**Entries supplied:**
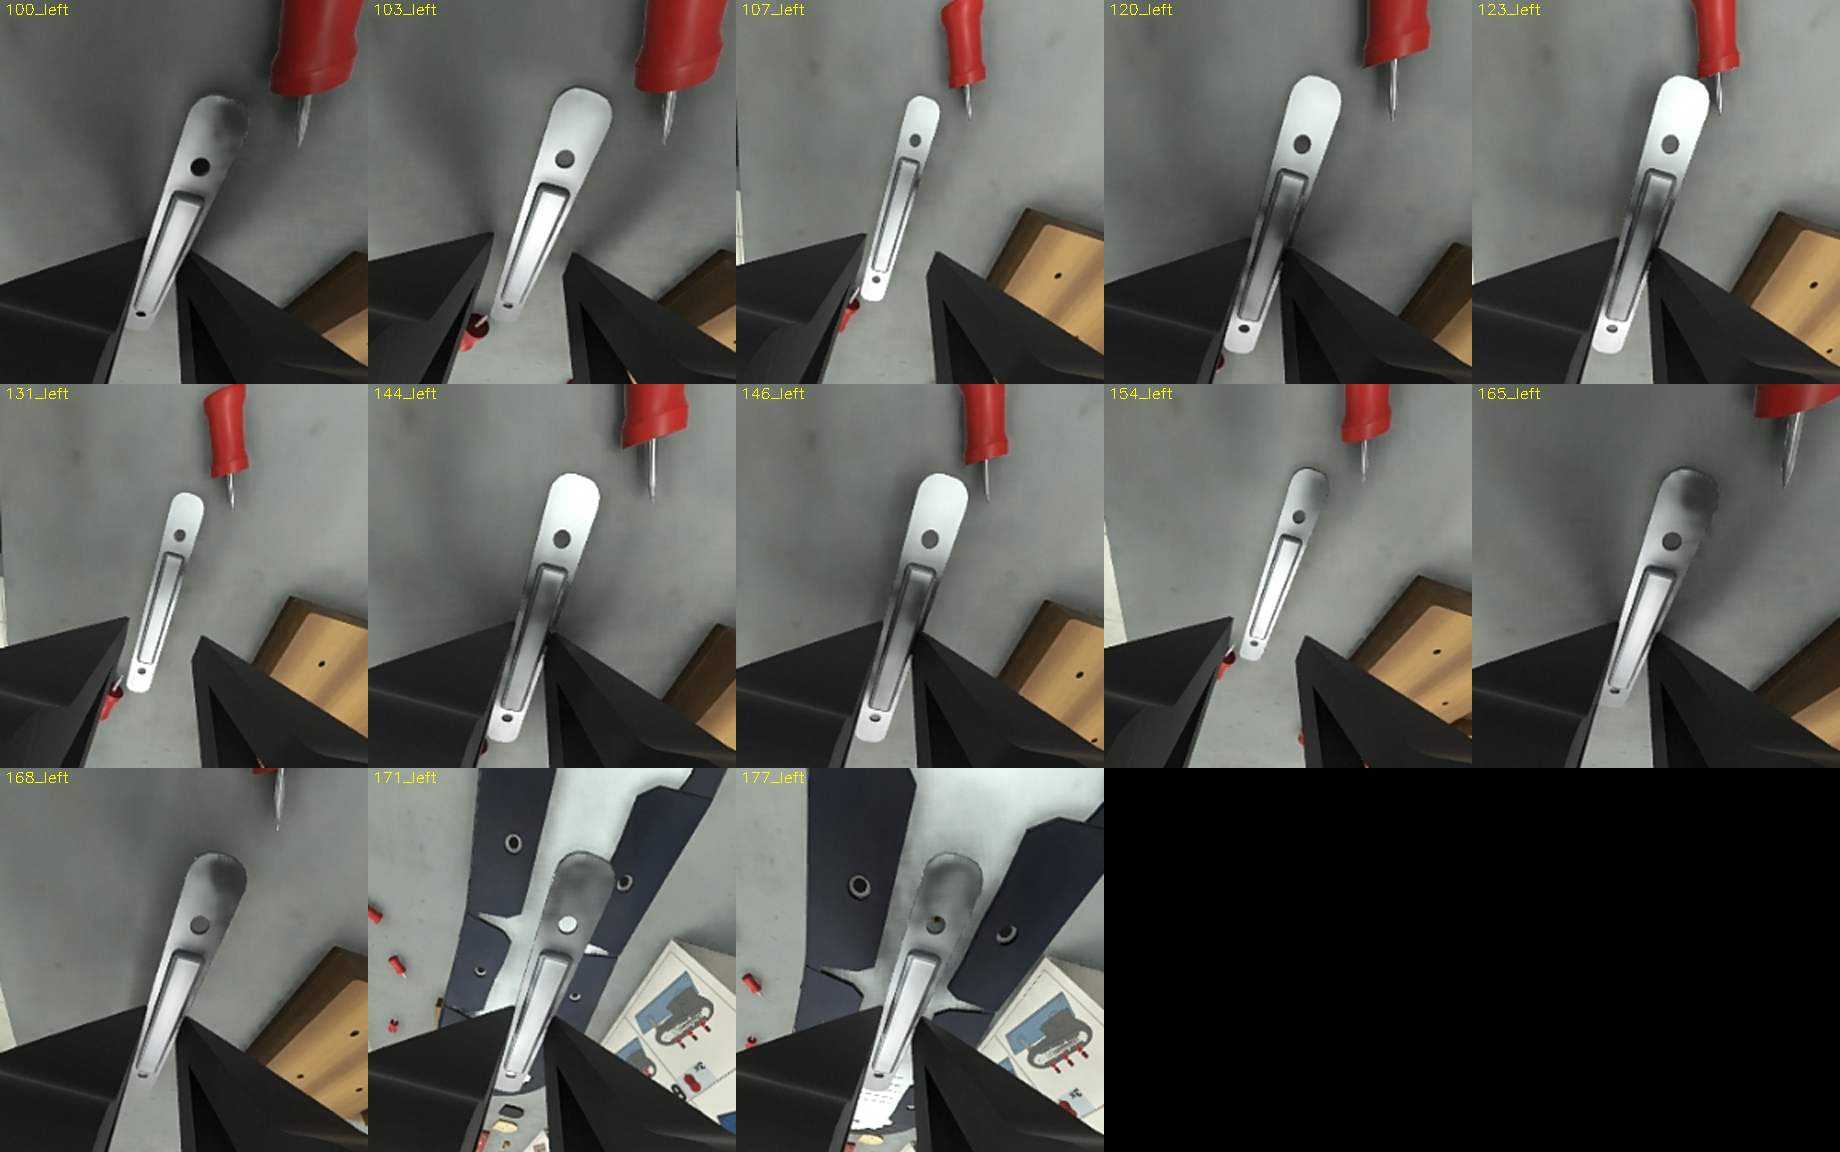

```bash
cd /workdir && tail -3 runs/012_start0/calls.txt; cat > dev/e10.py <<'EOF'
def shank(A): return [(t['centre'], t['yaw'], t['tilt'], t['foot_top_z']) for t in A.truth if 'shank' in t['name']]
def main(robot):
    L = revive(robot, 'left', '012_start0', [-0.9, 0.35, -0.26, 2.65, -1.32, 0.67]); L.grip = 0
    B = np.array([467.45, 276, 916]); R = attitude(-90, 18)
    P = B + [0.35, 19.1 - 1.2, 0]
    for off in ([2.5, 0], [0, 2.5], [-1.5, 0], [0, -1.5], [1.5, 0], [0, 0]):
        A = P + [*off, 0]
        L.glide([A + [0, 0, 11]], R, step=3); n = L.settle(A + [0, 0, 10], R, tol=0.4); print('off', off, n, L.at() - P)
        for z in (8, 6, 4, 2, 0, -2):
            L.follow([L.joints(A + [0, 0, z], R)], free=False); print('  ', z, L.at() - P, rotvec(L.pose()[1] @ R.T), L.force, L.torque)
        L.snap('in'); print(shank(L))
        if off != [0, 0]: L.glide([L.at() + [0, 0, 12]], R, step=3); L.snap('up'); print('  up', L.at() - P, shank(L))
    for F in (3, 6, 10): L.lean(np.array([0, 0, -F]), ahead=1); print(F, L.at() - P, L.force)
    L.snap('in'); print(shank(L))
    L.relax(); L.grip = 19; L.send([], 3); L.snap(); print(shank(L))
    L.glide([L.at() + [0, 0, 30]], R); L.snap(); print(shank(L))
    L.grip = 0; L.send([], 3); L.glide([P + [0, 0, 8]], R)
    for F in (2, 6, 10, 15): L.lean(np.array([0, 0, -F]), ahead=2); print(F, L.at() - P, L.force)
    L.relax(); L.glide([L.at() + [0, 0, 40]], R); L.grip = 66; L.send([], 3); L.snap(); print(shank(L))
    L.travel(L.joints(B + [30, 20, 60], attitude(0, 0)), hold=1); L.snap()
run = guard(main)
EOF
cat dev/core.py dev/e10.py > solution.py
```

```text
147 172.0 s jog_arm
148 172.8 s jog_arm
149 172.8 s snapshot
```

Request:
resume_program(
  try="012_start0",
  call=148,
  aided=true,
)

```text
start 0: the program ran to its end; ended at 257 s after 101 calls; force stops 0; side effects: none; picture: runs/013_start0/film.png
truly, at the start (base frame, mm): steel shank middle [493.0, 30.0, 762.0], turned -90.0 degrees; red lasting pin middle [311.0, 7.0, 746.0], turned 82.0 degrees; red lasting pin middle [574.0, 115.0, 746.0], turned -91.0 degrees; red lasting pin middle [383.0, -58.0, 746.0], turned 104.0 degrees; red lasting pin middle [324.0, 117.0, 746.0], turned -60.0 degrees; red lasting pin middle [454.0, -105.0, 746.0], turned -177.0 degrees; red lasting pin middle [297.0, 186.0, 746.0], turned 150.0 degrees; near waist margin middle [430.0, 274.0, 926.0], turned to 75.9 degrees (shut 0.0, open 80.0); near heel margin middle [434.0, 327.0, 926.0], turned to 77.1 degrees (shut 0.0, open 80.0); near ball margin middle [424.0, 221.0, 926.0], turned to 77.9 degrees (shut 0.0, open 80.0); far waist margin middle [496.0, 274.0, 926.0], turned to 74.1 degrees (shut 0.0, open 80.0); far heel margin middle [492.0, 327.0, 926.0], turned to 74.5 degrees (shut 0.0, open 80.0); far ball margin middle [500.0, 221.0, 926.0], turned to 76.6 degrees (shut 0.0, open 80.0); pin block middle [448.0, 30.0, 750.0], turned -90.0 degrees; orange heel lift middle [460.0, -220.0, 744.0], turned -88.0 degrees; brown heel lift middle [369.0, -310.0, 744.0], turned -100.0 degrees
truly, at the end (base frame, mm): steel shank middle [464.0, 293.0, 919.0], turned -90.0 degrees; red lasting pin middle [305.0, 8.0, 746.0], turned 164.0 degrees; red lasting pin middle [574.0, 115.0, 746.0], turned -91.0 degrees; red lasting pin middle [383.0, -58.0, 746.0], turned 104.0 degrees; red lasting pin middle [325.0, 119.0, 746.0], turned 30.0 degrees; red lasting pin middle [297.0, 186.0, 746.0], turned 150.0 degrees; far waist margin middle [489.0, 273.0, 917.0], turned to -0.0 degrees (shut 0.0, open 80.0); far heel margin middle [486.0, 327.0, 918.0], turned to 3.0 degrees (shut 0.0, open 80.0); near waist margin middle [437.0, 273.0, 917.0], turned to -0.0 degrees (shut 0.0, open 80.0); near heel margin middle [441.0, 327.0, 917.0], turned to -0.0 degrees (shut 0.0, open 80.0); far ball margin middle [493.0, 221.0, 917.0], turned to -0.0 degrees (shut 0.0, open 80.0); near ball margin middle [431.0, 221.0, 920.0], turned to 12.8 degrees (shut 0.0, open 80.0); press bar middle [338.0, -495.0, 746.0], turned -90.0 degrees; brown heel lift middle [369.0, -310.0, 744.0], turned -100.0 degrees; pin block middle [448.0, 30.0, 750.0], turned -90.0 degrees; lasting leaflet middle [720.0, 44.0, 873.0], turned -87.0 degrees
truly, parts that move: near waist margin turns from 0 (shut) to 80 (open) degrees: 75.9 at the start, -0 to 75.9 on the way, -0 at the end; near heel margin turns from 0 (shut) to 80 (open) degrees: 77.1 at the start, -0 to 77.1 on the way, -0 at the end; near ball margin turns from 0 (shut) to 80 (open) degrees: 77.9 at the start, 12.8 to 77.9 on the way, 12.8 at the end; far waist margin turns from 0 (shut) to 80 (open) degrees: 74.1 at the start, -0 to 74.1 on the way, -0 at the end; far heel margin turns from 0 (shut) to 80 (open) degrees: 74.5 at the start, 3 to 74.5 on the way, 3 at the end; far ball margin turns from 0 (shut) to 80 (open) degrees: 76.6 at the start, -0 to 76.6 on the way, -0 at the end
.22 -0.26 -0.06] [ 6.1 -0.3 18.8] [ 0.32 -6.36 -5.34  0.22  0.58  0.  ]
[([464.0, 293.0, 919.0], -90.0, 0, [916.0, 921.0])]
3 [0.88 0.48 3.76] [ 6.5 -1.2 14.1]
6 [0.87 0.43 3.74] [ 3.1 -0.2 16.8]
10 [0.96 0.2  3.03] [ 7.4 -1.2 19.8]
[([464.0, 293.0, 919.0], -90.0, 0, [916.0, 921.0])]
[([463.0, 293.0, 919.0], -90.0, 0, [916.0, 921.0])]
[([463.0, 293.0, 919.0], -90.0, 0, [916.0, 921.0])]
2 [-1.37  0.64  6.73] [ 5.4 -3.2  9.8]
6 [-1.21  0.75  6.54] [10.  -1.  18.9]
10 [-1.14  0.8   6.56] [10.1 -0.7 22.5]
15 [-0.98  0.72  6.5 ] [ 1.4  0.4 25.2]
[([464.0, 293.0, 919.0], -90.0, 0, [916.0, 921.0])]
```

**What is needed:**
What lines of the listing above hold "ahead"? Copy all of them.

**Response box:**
    for F in (3, 6, 10): L.lean(np.array([0, 0, -F]), ahead=1); print(F, L.at() - P, L.force)
    for F in (2, 6, 10, 15): L.lean(np.array([0, 0, -F]), ahead=2); print(F, L.at() - P, L.force)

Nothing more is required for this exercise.